For this reason I am now editing a volume of New York
or urban haiku, which, according to the narrow
definition of haiku, would often be discouraged or
disqualified, but which, in my mind, represents the
original spirit of Japanese haikai in focusing on the
immediate physical environment. Projects such as Dee
Evett's "Haiku on 42nd Street", in which he presented
urban haiku on empty movie theatre marquees in Times
Square, are, in this regard, both innovative and
inspiring.
Conclusion: Some Characteristics of Haikai
The dilemma is this: on the one hand, the great
attraction of haiku is its democracy, its ability to
reach out, to be available to everyone.

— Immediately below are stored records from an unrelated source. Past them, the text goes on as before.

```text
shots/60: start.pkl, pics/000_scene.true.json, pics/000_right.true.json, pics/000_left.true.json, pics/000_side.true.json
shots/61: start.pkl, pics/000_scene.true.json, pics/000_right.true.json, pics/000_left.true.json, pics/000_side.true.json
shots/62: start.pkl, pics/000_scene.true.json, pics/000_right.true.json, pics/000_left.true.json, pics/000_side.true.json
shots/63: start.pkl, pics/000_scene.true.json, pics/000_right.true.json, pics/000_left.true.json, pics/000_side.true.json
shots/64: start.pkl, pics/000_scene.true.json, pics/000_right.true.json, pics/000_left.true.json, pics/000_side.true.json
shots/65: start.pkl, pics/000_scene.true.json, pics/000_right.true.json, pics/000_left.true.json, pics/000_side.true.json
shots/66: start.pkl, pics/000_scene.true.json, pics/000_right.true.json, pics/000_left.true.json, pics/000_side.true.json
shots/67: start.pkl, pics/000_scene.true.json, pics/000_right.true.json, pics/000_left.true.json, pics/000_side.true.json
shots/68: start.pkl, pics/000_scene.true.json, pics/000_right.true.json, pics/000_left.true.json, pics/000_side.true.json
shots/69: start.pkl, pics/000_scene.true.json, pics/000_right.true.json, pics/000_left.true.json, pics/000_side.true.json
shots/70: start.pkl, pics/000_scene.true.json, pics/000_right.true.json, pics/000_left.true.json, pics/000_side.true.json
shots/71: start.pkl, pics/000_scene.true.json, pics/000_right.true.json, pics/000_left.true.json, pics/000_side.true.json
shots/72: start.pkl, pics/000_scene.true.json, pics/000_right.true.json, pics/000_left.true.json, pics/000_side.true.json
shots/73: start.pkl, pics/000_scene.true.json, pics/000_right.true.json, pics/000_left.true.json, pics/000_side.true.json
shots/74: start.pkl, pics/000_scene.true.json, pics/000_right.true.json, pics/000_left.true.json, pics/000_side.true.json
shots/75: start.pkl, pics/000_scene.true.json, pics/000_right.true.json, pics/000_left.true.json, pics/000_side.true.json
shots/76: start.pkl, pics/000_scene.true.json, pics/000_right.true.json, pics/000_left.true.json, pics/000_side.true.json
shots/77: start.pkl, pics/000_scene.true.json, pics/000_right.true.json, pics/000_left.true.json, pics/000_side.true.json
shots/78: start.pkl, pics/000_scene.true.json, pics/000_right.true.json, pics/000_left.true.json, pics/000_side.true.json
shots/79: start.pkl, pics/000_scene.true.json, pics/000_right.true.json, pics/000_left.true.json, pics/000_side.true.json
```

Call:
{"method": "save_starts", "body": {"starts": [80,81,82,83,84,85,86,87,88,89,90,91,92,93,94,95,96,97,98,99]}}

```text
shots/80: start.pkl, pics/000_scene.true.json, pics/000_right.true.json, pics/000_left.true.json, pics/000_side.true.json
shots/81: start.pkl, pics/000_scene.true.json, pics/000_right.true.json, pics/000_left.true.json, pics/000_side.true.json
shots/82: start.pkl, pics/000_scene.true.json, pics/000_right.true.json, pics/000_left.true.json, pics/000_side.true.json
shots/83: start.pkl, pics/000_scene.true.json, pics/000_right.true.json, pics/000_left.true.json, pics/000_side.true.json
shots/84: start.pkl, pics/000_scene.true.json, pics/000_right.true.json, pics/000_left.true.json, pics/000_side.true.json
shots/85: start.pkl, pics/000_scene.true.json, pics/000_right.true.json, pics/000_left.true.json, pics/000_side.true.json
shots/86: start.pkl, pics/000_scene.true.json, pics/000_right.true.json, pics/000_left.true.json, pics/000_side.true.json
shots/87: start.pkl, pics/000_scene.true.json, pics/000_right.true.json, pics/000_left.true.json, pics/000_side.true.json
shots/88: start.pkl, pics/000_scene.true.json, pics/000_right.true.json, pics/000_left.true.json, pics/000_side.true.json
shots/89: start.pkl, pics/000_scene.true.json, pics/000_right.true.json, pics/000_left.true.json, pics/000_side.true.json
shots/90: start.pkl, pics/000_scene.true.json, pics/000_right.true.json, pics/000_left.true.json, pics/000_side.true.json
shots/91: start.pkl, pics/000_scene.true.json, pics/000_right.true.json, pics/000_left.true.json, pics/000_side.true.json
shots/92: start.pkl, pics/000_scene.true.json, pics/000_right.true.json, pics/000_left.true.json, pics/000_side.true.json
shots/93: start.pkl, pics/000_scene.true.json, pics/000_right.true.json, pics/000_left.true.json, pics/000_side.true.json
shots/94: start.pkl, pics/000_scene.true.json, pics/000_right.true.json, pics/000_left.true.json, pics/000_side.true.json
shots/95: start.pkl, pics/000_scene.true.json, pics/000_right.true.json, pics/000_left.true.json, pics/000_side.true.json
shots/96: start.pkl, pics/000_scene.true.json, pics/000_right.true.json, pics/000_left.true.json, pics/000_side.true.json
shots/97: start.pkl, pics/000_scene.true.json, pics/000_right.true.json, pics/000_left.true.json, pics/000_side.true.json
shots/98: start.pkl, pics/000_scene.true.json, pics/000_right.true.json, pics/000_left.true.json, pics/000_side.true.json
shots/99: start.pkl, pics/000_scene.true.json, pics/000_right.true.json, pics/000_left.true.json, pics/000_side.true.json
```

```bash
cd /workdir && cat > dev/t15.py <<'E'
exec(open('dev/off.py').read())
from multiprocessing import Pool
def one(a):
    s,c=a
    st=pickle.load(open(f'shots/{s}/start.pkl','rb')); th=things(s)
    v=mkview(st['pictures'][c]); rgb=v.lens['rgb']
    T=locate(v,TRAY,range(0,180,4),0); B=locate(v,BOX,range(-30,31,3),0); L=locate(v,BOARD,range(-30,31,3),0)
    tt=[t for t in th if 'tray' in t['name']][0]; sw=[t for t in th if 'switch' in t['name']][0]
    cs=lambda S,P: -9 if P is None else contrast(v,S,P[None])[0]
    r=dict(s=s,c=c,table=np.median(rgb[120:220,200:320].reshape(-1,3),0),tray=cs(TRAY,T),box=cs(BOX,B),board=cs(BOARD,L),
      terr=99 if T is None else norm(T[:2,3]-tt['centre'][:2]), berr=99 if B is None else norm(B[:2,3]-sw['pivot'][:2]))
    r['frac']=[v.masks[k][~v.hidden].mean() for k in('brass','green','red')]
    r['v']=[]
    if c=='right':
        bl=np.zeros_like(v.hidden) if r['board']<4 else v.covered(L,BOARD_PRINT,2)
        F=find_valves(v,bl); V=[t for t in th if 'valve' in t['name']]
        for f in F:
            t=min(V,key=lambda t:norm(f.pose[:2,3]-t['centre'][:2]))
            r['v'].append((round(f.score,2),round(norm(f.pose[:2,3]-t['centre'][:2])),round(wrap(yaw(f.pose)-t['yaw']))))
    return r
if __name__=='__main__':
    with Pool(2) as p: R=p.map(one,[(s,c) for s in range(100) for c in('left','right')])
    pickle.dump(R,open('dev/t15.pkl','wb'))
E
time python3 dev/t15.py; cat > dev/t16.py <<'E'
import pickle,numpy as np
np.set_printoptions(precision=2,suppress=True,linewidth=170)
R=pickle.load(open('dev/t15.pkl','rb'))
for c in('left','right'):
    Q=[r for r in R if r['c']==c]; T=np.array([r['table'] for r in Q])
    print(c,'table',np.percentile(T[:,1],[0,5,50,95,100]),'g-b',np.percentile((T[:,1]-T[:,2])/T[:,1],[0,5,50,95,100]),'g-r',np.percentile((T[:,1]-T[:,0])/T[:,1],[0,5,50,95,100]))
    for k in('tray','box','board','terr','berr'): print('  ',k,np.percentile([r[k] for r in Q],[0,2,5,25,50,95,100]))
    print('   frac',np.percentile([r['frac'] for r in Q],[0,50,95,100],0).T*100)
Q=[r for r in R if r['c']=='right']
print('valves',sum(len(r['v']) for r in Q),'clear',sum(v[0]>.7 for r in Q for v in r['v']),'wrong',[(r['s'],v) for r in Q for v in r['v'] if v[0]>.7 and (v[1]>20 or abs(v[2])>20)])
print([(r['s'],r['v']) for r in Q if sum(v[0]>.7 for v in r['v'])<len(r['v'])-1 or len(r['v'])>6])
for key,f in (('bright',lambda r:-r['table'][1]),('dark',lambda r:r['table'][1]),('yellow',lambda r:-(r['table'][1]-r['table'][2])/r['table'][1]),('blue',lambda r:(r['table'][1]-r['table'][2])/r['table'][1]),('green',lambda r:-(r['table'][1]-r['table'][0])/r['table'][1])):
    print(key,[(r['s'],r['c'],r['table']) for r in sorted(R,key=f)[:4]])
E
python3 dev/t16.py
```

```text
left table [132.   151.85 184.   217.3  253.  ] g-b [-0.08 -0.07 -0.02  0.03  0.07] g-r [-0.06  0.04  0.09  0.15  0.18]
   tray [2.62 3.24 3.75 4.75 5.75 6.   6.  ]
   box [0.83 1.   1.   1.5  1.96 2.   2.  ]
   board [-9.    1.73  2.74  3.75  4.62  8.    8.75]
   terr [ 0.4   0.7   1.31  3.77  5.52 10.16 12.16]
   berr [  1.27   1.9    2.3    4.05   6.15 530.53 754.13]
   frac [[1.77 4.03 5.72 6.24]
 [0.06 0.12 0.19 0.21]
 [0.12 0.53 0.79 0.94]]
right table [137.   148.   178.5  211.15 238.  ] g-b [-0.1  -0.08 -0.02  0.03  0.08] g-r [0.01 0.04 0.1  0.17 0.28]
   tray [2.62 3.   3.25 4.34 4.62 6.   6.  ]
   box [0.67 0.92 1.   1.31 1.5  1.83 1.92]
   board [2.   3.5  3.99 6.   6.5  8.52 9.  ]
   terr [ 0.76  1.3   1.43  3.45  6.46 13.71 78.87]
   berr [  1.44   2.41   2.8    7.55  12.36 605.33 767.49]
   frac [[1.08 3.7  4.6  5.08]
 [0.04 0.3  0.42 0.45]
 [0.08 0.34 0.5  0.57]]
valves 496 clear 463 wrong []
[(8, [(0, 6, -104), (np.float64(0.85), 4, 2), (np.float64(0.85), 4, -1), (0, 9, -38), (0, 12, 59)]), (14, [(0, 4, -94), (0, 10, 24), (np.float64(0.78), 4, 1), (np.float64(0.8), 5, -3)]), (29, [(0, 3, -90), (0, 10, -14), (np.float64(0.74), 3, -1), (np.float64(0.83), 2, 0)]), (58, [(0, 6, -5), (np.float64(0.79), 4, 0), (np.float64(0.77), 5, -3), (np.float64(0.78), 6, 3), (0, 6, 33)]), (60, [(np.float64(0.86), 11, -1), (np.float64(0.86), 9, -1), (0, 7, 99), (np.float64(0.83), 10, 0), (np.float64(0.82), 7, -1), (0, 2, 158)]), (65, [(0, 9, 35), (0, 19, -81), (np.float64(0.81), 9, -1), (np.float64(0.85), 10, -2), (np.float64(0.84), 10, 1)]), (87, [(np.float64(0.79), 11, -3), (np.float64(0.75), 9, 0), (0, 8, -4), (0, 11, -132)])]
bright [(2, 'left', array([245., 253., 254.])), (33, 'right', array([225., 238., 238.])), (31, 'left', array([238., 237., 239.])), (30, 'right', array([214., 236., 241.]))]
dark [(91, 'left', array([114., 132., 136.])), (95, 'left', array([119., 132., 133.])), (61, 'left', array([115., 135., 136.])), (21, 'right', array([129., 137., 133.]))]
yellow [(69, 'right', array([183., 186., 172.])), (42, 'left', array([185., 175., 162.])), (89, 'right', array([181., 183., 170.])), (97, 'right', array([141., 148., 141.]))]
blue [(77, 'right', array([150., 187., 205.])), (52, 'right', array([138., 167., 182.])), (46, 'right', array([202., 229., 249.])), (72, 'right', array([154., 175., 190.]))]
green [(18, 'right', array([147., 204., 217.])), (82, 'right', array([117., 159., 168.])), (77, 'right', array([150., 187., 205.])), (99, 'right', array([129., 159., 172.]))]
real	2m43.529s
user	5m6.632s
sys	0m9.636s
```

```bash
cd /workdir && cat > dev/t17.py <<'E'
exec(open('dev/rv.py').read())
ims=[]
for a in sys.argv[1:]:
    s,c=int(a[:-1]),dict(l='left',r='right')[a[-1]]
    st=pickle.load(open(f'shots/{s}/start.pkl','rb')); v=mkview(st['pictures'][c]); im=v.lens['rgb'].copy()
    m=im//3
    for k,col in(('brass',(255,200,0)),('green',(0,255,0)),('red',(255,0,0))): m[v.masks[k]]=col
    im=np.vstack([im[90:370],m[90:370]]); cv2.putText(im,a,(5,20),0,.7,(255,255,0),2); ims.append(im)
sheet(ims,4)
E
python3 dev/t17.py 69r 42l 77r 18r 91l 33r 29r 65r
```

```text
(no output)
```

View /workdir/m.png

There is no
poetry like haiku when it comes to this. Haiku has a
special meaning and function for everyone. It can be a
form of therapy. It can be a way to tap into one's
psyche. Haiku can do all these things. And it can do
these things because it is short, because the rules
are simple, because it can focus on the moment.
However, if haiku is to rise to the level of serious
poetry, literature that is widely respected and
admired, that is taught and studied, commentated on,
that can have impact on other non-haiku poets, then it
must have a complexity that gives it depth and that
allows it to both focus on and rise above the specific
moment or time. Basho, Buson and other masters
achieved this through various forms of textual
density, including metaphor, allegory, symbolism and
allusion, as well as through the constant search for
new topics. For North American poets, for whom the
seasonal word cannot function in the fashion that it
did for these Japanese masters, this becomes a more
pressing issue, with the need to explore not only
metaphorical and symbolic possibilities but new areas
- such as history, urban life, social ills, death and
war, cyberspace, Haiku need not and should not be
confined to a narrow definition of nature poetry,
particularly since the ground rules are completely
different from those in Japan.
How then can haiku achieve that goal in the space of
seventeen syllables? The answer is that it does not
necessarily have to. One of the assumptions that Basho
and others made about the hokku (haiku) was that it
was unfinished. The hokku was only the beginning of a
dialogue; it had to be answered by the reader or
another poet or painter. Haikai in its most
fundamental form, as linked verse, is about linking
one verse to another, one person to another. Haikai is
also about exchange, about sending and answering,
greeting and bidding farewall, about celebrating and
mourning. Haikai was also about mutual composition,
about completing or complementing the work of others,
adding poetry and calligraphy to someone's printing,
adding a prose passage to a friend's poem, etc.
One consequence is that haikai and the hokku in
particular is often best appreciated and read as part
of a sequence, as part of an essay, a poetry
collection, a diary or travel narrative, all forms
that reveal the process of exchange, linkage, and that
give haikai and haiku a larger context. Basho's best
work was Narrow Road to the Interior (Oku no
hosomichi), in which the haiku was embedded in a
larger prose narrative and was part of a larger chaing
of texts.
In Basho's day, haikai was two things: 1) performance
and social act, and 2) literary text. As a social act,
as an elegent form of conversation, haikai had to be
easily accessible; it had to be spontaneous; it had to
perform social and religious functions. Thus, half of
Basho's haiku were greetings, parting poems, poetic
prayers. They served very specific functions and were
anchored in a specific place and time, in a dialogic
exchange with other individuals. For Basho, however,
haikai was also a literary text that had to transcend
time and place, be understood by those who were not at
the place of composition. To achieve this goal, Basho
repeatedly rewrote his poetry, made it fictional, gave
it new settings, added layers of meaning, emphasized
the vertical axis (linking it to history and other
literary texts), so that the poem would have an impact
beyond its original circumstances. One hopes that more
North American haiku poets can take inspiration from
this complex work.
Reprinted from Modern Haiku, Volume 30.1, Winter-Spring, 2000.